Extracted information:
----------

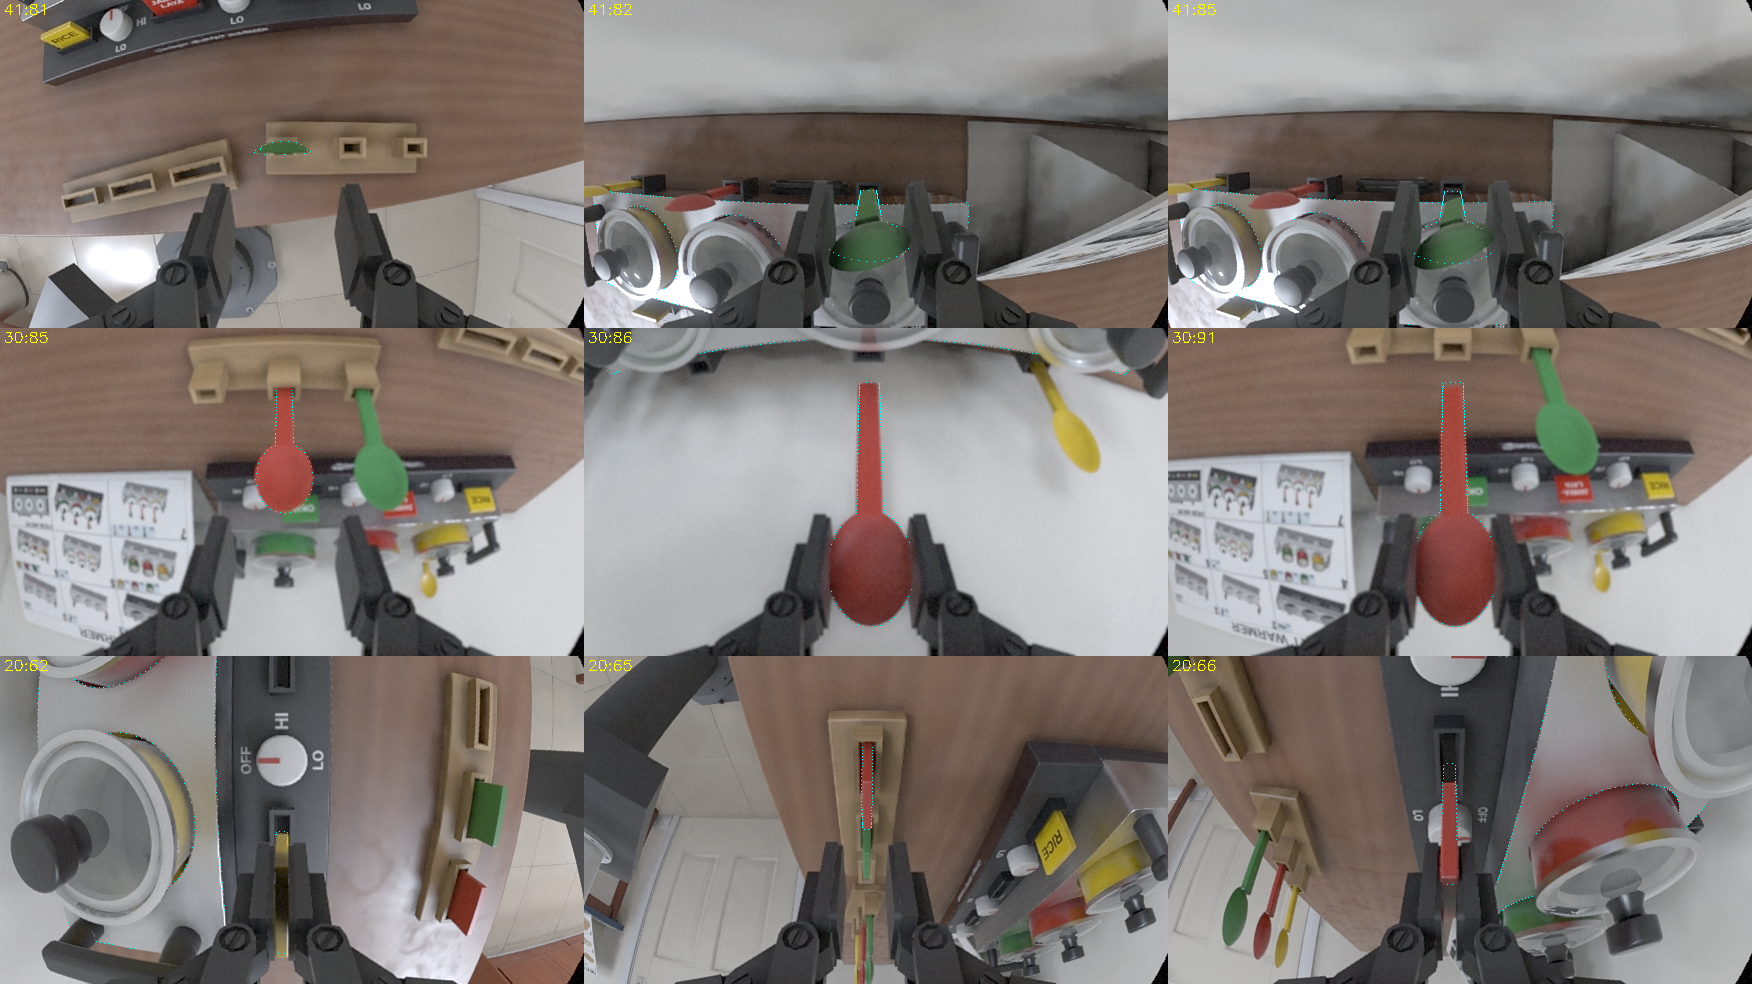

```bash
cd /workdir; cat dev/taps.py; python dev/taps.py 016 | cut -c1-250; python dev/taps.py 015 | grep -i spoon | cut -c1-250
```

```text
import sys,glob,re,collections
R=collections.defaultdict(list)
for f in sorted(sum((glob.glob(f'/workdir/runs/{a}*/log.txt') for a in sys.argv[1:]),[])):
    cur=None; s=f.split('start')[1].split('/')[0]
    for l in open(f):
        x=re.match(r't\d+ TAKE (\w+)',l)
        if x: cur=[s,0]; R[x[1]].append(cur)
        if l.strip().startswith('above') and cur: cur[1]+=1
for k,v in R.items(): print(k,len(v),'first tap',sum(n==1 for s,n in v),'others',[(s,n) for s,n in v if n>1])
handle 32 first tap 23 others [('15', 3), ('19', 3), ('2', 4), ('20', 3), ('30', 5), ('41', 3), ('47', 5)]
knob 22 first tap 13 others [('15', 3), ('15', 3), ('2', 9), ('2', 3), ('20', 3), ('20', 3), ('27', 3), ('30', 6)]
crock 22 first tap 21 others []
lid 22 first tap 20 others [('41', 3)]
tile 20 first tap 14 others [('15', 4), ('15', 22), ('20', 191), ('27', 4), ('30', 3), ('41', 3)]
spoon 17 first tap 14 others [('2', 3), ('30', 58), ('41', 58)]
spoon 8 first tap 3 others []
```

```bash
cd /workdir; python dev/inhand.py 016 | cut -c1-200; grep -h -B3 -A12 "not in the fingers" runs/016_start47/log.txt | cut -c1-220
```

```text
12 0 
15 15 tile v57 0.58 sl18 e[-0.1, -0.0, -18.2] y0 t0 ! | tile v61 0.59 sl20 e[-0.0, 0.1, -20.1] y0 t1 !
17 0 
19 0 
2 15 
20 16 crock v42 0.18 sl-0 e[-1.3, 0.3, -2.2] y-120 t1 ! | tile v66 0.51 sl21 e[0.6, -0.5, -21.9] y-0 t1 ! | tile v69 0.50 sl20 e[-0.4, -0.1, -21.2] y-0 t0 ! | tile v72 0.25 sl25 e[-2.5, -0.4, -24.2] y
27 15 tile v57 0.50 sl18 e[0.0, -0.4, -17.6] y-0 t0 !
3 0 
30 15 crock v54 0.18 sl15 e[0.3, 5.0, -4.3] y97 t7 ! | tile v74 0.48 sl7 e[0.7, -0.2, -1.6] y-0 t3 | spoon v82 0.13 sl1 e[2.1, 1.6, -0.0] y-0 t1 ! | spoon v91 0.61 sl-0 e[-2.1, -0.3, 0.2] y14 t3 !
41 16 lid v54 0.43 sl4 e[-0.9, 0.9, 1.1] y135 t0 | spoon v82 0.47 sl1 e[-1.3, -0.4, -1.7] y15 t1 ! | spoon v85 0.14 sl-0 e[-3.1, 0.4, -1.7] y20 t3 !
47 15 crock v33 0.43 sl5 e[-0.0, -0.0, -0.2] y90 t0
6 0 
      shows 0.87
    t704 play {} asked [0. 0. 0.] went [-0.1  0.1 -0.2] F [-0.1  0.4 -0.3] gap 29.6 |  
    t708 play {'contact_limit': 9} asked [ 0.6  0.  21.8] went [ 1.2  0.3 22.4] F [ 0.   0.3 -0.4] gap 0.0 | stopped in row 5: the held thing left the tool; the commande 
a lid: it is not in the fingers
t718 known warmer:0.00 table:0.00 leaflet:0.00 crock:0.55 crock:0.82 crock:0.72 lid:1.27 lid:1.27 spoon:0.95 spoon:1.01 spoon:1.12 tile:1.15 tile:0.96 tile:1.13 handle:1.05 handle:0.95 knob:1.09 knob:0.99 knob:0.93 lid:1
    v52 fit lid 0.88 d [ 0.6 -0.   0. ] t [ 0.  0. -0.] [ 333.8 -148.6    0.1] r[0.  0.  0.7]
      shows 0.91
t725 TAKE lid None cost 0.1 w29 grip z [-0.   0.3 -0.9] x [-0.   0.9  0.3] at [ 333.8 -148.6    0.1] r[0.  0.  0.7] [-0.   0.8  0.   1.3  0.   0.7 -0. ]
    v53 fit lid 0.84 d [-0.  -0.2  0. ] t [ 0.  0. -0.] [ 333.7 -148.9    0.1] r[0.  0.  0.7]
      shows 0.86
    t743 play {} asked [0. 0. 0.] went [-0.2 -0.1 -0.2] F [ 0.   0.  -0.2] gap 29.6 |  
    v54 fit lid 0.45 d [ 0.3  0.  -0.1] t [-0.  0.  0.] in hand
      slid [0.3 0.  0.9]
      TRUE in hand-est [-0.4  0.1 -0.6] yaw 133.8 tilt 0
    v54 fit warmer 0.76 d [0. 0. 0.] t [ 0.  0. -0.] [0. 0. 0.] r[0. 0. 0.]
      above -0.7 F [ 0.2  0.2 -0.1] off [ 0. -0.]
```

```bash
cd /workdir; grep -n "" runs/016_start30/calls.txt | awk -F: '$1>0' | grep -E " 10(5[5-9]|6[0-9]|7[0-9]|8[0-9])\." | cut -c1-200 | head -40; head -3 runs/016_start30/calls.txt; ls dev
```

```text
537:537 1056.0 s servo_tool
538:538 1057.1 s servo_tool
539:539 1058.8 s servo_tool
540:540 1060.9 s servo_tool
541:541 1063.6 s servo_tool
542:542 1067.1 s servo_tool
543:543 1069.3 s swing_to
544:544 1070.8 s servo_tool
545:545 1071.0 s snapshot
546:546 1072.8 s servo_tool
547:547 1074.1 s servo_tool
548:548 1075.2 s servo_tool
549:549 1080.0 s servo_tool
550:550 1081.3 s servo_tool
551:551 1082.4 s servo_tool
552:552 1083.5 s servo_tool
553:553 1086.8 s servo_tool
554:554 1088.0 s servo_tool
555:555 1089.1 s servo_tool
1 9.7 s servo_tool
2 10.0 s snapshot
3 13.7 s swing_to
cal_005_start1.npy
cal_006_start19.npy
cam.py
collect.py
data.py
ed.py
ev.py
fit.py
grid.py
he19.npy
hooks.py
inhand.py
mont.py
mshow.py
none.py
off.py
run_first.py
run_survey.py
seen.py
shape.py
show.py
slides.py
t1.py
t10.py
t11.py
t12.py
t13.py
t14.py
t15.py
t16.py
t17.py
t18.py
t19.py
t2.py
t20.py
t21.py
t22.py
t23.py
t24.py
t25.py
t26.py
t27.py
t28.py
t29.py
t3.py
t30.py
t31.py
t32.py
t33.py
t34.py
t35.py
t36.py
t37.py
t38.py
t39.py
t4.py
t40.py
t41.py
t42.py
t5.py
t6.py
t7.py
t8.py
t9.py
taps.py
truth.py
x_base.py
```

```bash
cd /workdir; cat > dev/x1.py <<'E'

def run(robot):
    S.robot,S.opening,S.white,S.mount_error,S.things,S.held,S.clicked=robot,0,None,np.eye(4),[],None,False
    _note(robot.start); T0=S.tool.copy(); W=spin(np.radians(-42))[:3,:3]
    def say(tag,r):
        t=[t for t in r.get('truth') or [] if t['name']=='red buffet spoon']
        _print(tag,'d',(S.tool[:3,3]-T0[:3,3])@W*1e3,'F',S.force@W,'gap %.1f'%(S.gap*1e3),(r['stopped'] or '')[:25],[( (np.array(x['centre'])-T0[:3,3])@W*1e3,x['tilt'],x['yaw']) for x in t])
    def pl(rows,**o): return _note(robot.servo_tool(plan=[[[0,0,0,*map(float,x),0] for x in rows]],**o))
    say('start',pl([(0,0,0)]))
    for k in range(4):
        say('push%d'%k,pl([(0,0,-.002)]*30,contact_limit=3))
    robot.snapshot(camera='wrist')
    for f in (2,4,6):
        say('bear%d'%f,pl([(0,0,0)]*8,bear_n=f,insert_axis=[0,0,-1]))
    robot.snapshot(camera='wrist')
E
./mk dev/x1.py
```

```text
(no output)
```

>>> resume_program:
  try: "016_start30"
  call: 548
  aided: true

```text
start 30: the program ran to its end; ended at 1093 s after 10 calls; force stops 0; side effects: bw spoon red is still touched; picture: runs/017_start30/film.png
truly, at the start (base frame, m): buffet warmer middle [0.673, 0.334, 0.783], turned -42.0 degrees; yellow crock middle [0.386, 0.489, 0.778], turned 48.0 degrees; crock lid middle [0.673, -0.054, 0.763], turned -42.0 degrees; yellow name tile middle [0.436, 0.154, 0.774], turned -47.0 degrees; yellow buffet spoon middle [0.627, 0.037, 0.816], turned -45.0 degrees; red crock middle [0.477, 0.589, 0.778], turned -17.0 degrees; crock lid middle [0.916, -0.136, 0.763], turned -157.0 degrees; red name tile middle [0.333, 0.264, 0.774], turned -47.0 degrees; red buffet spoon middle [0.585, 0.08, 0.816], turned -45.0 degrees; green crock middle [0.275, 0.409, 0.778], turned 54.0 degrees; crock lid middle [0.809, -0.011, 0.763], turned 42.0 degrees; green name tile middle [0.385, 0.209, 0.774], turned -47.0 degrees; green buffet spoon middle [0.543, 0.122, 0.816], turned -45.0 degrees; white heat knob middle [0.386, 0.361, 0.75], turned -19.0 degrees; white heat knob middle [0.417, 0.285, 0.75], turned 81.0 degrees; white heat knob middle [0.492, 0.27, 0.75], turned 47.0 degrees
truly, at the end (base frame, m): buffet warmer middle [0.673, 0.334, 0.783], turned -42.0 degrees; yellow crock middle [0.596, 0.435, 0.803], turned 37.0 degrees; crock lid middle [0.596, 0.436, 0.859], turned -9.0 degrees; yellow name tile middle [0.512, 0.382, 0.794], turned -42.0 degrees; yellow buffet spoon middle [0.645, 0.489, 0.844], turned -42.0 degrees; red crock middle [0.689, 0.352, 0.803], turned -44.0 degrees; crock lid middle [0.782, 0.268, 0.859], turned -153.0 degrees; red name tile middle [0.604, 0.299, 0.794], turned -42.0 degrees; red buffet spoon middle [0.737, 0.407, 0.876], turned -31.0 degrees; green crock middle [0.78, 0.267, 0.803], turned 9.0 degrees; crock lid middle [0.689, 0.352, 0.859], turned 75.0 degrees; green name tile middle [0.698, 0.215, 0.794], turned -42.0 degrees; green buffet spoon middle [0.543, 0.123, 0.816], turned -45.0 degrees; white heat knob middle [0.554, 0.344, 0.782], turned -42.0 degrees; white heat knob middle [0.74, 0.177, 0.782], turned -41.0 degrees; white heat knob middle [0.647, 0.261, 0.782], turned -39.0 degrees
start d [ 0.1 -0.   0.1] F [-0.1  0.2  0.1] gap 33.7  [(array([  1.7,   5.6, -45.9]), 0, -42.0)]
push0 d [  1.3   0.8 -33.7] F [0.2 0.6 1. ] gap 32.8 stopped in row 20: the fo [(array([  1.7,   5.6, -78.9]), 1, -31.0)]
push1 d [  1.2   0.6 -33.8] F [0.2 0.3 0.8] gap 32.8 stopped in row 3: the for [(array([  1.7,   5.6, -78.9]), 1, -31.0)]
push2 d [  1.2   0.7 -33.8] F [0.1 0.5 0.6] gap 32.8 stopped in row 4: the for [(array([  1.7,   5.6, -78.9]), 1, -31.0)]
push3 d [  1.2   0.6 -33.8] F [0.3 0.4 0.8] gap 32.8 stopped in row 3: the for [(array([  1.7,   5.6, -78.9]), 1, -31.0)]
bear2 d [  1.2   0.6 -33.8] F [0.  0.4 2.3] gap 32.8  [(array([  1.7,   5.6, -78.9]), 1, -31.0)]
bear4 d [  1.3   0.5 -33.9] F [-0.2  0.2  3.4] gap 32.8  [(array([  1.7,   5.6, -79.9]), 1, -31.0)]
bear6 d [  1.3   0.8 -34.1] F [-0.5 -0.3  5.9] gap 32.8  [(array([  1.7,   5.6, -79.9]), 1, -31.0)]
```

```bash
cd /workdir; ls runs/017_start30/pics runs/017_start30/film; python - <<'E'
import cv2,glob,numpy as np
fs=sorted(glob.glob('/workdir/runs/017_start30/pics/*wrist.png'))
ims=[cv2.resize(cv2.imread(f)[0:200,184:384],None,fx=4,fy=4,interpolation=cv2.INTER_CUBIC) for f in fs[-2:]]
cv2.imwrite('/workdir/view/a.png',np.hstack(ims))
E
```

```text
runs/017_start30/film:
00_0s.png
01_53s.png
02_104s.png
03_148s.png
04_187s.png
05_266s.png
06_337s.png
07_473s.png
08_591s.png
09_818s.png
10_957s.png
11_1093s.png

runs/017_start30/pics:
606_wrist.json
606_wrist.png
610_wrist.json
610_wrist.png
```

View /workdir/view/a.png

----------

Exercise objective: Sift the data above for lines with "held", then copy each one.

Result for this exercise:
    t708 play {'contact_limit': 9} asked [ 0.6  0.  21.8] went [ 1.2  0.3 22.4] F [ 0.   0.3 -0.4] gap 0.0 | stopped in row 5: the held thing left the tool; the commande 
    S.robot,S.opening,S.white,S.mount_error,S.things,S.held,S.clicked=robot,0,None,np.eye(4),[],None,False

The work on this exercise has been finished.